In the tutorial, one of the readings we discussed was Imagining Urban Futures by Carl Abbott. It was about a variety of fantastical, impossible moving cities, mostly shown in science fiction movies. For example, Ron Herron’s Walking City was a self-contained city that looked like a robotic insect-like creature, and could move around on its legs like some giant monster seen in fiction. It was designed in such a way so that its citizens wouldn’t need to leave, almost like it was a “giant caravan”. They could leave if the situation of wherever the city was at turned bad, a concept of impossible freedom, without consequence or losses.

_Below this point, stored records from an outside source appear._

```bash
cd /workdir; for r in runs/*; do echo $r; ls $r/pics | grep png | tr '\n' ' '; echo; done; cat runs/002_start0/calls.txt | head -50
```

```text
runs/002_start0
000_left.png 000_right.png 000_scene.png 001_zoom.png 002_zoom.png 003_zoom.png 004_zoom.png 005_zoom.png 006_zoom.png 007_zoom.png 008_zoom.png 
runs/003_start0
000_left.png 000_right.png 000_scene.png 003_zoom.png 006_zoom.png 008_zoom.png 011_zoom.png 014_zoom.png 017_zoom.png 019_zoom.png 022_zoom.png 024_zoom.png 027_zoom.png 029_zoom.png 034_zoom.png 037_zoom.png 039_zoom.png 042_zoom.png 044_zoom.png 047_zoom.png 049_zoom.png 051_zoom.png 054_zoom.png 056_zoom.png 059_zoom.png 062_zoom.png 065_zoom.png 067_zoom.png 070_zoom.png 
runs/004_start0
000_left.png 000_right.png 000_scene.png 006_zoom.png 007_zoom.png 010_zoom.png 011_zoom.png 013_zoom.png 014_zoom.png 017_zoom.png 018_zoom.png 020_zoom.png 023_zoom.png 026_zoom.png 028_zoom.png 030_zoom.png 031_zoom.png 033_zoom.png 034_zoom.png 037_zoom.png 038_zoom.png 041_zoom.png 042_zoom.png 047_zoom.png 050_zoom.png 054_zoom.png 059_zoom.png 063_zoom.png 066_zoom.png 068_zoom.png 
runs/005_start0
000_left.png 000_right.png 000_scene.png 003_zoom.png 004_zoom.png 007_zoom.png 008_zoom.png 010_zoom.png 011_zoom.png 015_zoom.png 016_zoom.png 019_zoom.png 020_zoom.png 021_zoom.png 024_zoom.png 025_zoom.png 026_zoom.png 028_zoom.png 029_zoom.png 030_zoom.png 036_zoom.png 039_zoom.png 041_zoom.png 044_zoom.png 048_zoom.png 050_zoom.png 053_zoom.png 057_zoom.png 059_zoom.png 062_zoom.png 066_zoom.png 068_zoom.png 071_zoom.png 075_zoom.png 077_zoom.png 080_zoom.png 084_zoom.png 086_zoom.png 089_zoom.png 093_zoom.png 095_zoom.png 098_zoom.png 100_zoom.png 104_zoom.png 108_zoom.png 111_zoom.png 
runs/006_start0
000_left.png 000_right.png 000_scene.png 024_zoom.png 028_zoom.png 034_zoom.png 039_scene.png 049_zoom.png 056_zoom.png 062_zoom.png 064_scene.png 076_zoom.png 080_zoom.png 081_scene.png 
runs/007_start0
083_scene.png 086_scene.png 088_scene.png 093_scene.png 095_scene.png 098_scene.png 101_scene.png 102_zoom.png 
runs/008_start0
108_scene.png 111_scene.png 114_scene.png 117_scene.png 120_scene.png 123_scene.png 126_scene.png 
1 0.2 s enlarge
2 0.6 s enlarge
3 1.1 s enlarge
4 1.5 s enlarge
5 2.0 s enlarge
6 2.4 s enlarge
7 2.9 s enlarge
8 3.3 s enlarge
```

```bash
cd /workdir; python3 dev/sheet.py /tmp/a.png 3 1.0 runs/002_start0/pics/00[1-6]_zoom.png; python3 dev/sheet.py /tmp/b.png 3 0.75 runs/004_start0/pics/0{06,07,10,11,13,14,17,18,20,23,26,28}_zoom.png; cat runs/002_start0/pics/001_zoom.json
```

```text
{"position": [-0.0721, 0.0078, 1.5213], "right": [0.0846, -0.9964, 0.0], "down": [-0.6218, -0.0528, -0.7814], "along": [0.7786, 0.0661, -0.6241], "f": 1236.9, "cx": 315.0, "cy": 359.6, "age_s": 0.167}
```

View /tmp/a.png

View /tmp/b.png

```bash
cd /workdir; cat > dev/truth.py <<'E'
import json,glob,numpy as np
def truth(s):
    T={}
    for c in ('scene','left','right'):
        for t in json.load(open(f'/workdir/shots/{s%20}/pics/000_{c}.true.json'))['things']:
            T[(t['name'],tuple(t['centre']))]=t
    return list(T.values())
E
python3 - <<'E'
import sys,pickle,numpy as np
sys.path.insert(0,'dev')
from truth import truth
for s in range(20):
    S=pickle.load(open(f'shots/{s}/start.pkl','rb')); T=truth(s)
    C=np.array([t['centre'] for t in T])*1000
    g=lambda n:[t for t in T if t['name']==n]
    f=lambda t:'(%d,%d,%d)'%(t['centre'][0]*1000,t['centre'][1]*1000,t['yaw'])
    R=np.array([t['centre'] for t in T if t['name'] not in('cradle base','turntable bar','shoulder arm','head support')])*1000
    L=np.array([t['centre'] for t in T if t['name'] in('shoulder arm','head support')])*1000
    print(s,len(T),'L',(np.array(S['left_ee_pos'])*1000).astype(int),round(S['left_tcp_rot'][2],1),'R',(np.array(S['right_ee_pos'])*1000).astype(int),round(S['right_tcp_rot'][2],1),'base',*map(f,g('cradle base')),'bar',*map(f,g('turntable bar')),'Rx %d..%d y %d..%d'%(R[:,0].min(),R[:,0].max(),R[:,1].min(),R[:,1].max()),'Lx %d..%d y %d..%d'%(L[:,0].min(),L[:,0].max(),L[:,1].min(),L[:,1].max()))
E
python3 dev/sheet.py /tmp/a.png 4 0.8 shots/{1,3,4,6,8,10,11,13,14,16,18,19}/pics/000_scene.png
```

The city was designed this way because of the mentality of Ron Herron’s group, known as Archigram, and introduced it in an era when many new and innovative ideas were popping up every where in British society. Archigram was a group of British architects who rebelled against what Abbott called “stuffy academic modernism”. I stated that there aren’t any consequences or losses, and that the freedom felt “impossible” because I was thinking with the mentality of the Archigram group. To them, this city might be the ideal city, because people who lived there wouldn’t be restricted by their country’s politics, their social class, gender, age and many other parts of their identities. Because of the city’s freedom to move anywhere its inhabitants desire, it makes them unanchored by their identities, giving them freedom in every part of their lives. In my opinion, it would be such a fascinating concept to try out in the real world, but the politics in most countries likely wouldn’t allow such a thing to happen as it would be out of their control.
In the end however, these fascinating, impossible, sci-fi cities introduced in Abbott’s book are all great definitions and representations of the incredible innovative minds of young architects, who use their designs as a medium to express their concerns or displeasures with social, political, environmental, and many other problems within the modern world.
Ip Fung Yuen, Edward 3035821415
I appreciate that you discussed the societal and historical driving forces in Archigram’s work. If you would like to focus on their work, it would be great if you can cite one of their projects which demonstrates the nomadic vision of a moving city such as Instant City to elaborate further.
I also share the same fascination with cities or spaces that are not bound by politics and celebrates equality . With the rise of cryptocurrency and DeFi which aimed to decentralise and destabilise the monetary system of the real world, there is a whole new world of NFT artworks or even the possibility of buying a piece of virtual plot of the real world – all these digital movements leads to the question of: Could the virtual real / cyber spaces exploit this potential of liberating the aforementioned constrains from the real world?